Why We Love These Lemon Poppyseed Scones
- Easy homemade recipe with simple pantry ingredients.
- Tender texture with a light poppyseed crunch.
- Finished with a lemon glaze for extra sweetness.
- Great for breakfast, brunch, snacks or packed in lunchboxes.
- Perfect make ahead recipe to prep for busy weeks.
- Kid approved and family friendly!
- Freezer friendly, so make a double batch and freeze them!
Lemon Poppyseed Scones Recipe Ingredients
- Unbleached All Purpose Flour
- White Sugar
- Baking Powder
- Salt
- Salted Butter
- Milk
- Pure Vanilla Extract
- Lemon
- Poppyseeds
- Powdered Sugar
Substitution Suggestions:
- All Purpose Flour: You can use white whole wheat flour or whole wheat flour if you prefer. The scones might be a little bit more dense but taste just as delicious!
- Salted Butter: I prefer to use salted butter in my baked goods. You can use unsalted butter but I suggest adding an additional ¼ teaspoon of salt to the dough.
- Milk: I almost always use 2% cows milk, but you can use the type of milk you have on hand. Whole or skim milk, almond milk, soy milk are all fine options. You could even use half and half, heavy cream or buttermilk for a more rich scone.
- Pure Vanilla Extract: I say this all. the. time. Use pure extracts as mush as possible. They yield the best flavor. Imitation extracts can leave an unpleasant after taste in your baked goods.
- Lemon: For best results use a fresh lemon, not the bottled stuff. If needed you can use 1 teaspoon of pure lemon extract in the scone and ½ teaspoon of lemon extract in the glaze instead of fresh lemon juice.

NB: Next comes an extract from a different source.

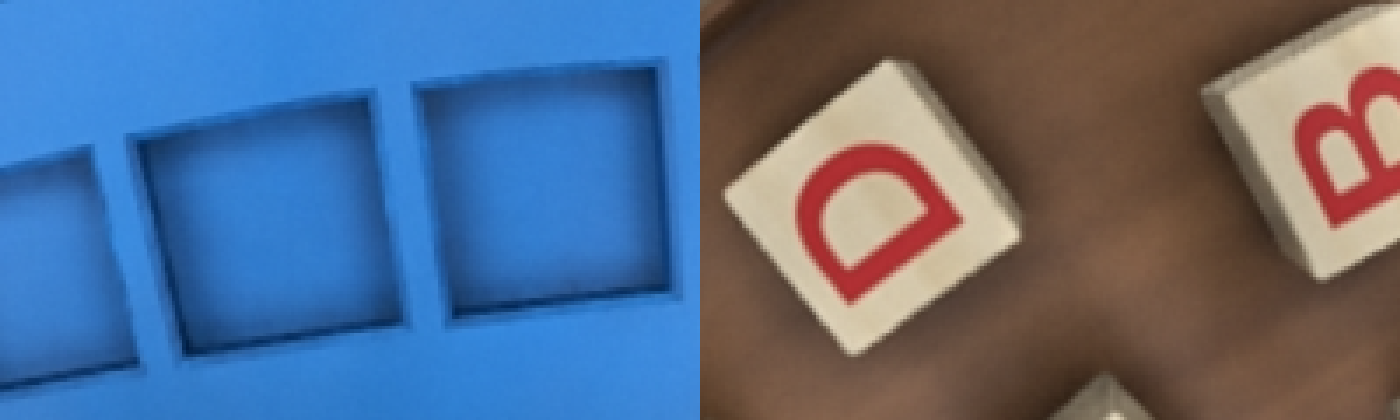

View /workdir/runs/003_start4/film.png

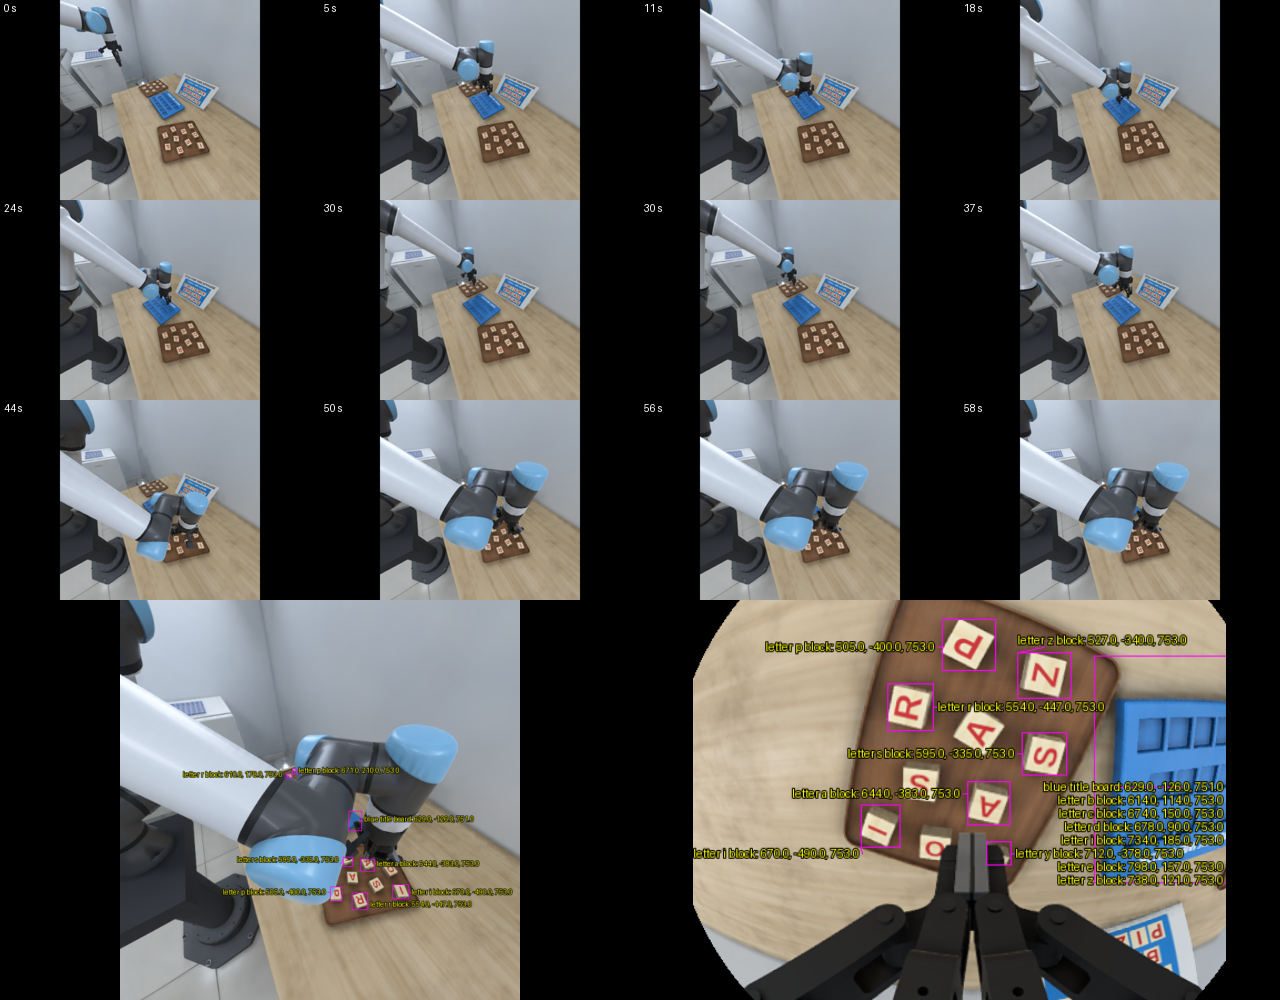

How to Make Lemon Poppy Seed Scones
- First, preheat oven to 375°F and line a baking sheet with parchment paper.
- In a large bowl combine the all purpose flour, granulated sugar, baking powder, and salt. Give it a good whisk.
- Next, cut in the cold cubed butter with a pastry blender, fork, or your hands until it resembles course crumbs.
Expert Tip: You can also use the new pastry beater attachment for the Kitchen Aid stand mixer. Switch to the paddle attachment once the butter is cut in. Or you can use the dough blade in a food processor. It makes the scones even easier to make!


- Now add the milk, vanilla extract, lemon zest, lemon juice and poppyseeds. Stir until the dough starts to come together.
- Using your hands press the dough into a rough ball and place on prepared baking sheet.


- Fold the dough a few times until it has all come together, then form into an 8 inch circle about 1 inch thick.
- Cut the dough into 8 even triangles with a dough cutter, pizza cutter or knife, and then arrange on baking sheet 2 inches apart from each other.


- Bake scones on center rack for 14-16 minutes until bottoms are golden brown and sides look set.
- Let cool on pan or wire rack before glazing.
How to Make Lemon Glaze
- In a small bowl whisk together the powdered sugar, lemon juice and 1-2 teaspoons of water until it reaches your desired consistency.
- Drizzle over the top of the scones and let it drip down the sides. Use an offset spatula to spread it out evenly if you prefer that instead.
- Let scones sit until the glaze has set. At least an hour.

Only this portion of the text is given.